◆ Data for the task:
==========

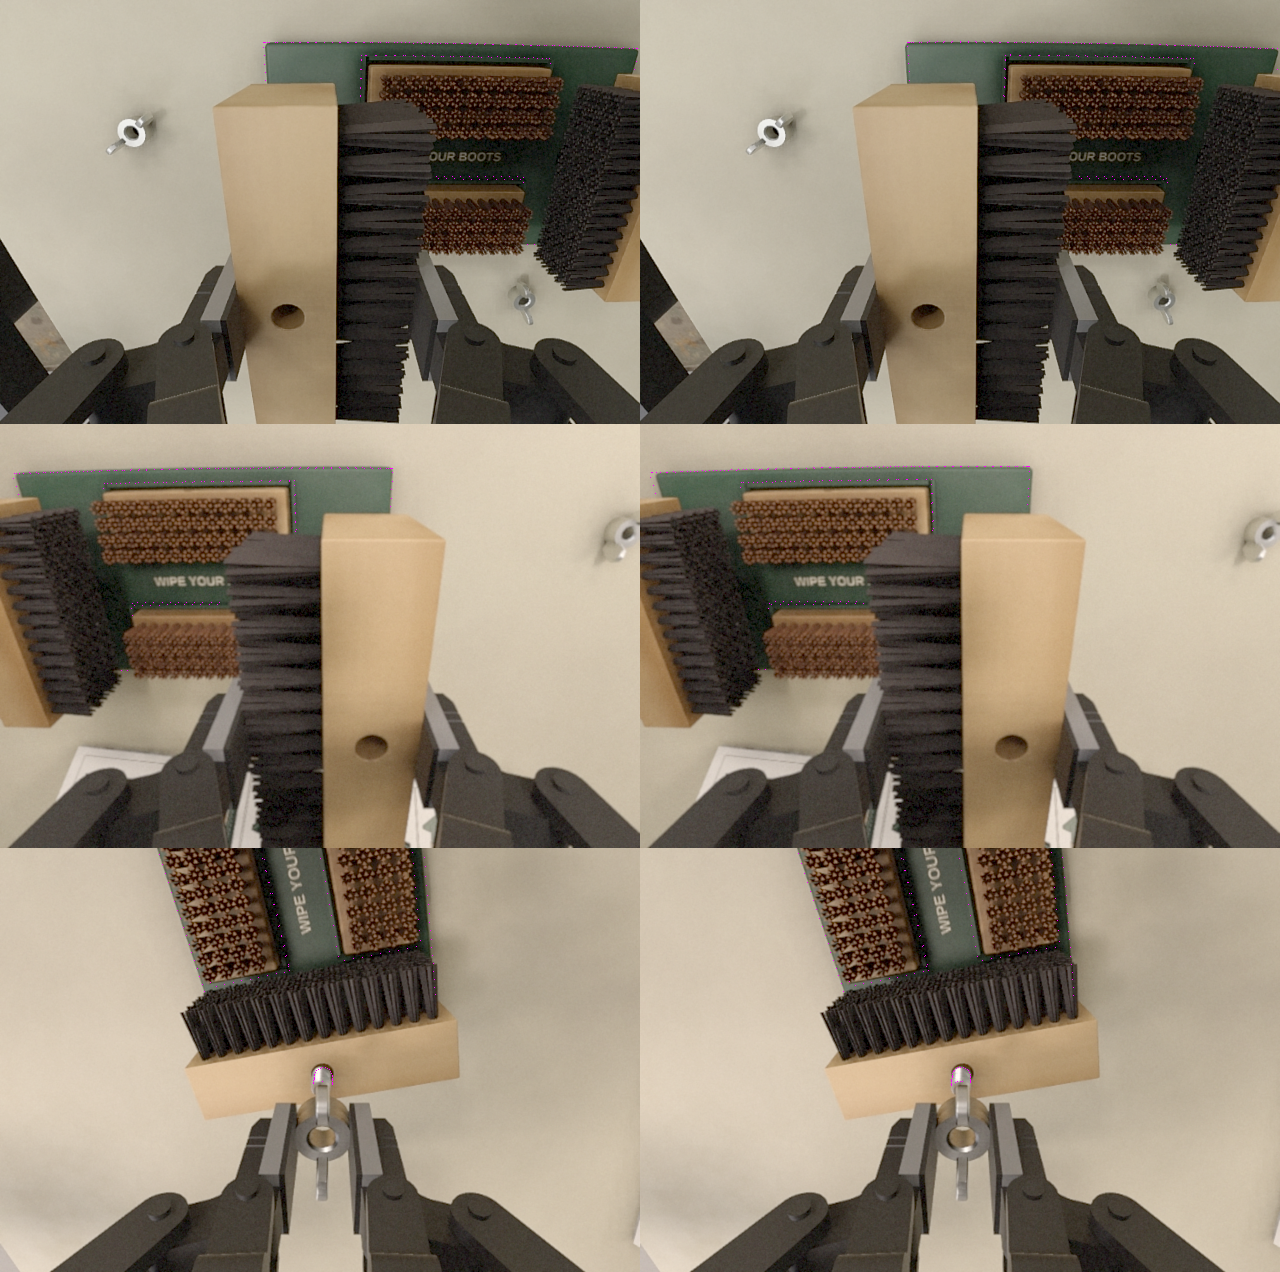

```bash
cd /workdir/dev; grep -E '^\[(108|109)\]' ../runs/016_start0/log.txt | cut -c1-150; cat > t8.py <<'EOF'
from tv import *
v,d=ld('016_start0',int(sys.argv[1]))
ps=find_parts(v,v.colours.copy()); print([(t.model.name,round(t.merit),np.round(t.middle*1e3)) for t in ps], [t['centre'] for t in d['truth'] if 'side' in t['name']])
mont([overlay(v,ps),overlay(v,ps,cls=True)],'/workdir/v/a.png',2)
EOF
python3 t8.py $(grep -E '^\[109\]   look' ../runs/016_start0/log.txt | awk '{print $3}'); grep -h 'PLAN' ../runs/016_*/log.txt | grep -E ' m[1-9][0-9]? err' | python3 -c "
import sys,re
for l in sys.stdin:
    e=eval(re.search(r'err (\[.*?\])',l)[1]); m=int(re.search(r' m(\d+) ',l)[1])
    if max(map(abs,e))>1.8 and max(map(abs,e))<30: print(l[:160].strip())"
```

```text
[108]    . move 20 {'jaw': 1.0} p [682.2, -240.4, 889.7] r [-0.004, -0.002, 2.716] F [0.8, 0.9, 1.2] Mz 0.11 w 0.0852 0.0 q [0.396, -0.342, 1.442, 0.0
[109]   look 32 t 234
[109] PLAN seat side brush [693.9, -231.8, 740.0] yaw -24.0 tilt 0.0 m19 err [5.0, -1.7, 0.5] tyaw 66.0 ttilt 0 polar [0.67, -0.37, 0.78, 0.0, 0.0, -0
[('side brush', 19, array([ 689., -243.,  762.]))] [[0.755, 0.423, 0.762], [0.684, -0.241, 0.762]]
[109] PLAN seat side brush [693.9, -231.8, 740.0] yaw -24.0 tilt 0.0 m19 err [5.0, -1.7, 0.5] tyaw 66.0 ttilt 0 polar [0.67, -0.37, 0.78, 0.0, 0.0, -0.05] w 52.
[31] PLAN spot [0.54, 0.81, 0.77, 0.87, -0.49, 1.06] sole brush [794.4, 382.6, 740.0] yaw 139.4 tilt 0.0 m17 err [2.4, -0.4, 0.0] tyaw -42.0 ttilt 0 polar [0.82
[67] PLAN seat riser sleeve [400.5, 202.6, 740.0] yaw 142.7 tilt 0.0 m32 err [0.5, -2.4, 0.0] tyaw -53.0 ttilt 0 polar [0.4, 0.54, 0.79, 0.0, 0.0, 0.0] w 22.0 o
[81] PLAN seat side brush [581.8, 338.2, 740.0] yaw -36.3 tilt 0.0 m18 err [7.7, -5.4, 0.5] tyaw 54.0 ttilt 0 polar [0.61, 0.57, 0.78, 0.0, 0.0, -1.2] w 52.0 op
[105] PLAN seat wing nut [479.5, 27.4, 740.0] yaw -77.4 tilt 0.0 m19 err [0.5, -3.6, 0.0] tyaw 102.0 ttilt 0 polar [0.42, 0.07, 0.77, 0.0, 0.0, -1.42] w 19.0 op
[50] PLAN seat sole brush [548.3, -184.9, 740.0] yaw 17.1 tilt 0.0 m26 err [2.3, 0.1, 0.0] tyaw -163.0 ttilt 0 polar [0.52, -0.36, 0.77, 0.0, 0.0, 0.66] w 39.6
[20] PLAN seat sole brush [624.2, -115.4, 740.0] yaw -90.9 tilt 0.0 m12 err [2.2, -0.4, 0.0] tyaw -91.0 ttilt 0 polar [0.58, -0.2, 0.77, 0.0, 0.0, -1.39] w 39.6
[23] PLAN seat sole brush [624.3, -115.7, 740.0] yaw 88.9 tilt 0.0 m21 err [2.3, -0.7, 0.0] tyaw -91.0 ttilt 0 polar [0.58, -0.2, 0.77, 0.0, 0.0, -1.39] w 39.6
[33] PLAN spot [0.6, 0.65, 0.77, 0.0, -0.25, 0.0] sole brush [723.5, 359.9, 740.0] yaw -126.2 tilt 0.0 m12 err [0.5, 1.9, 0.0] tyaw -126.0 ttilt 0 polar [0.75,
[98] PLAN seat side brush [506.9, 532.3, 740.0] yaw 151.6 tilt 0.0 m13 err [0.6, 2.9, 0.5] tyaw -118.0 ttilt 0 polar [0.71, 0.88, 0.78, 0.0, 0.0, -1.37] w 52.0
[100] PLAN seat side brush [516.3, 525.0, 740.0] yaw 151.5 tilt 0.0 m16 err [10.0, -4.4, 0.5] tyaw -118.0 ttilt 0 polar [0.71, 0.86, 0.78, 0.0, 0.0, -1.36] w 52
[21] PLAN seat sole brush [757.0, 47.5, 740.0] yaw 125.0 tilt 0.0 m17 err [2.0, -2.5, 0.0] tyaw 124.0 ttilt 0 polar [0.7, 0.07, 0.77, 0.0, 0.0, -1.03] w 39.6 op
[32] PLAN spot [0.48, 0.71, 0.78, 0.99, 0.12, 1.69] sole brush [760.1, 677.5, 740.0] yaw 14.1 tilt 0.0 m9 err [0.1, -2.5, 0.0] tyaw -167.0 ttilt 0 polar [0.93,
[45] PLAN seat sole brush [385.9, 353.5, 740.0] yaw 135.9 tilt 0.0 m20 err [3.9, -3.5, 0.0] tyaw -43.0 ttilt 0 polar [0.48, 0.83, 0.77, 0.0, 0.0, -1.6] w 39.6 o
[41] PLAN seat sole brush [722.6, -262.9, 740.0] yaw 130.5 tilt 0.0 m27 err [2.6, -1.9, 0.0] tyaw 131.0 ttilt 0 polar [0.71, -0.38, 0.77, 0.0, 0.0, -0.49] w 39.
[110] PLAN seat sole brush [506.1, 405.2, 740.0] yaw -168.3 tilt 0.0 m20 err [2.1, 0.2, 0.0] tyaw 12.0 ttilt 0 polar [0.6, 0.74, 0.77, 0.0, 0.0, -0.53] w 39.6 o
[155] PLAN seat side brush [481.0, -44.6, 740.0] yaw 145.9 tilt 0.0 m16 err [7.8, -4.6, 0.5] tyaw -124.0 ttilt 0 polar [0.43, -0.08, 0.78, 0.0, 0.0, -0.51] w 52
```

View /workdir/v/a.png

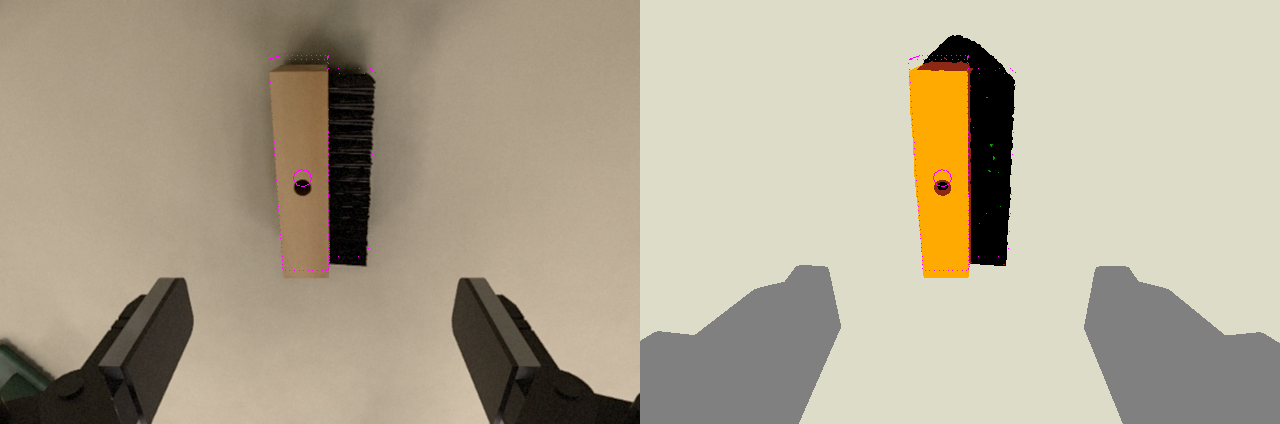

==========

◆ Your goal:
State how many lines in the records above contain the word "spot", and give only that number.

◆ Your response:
3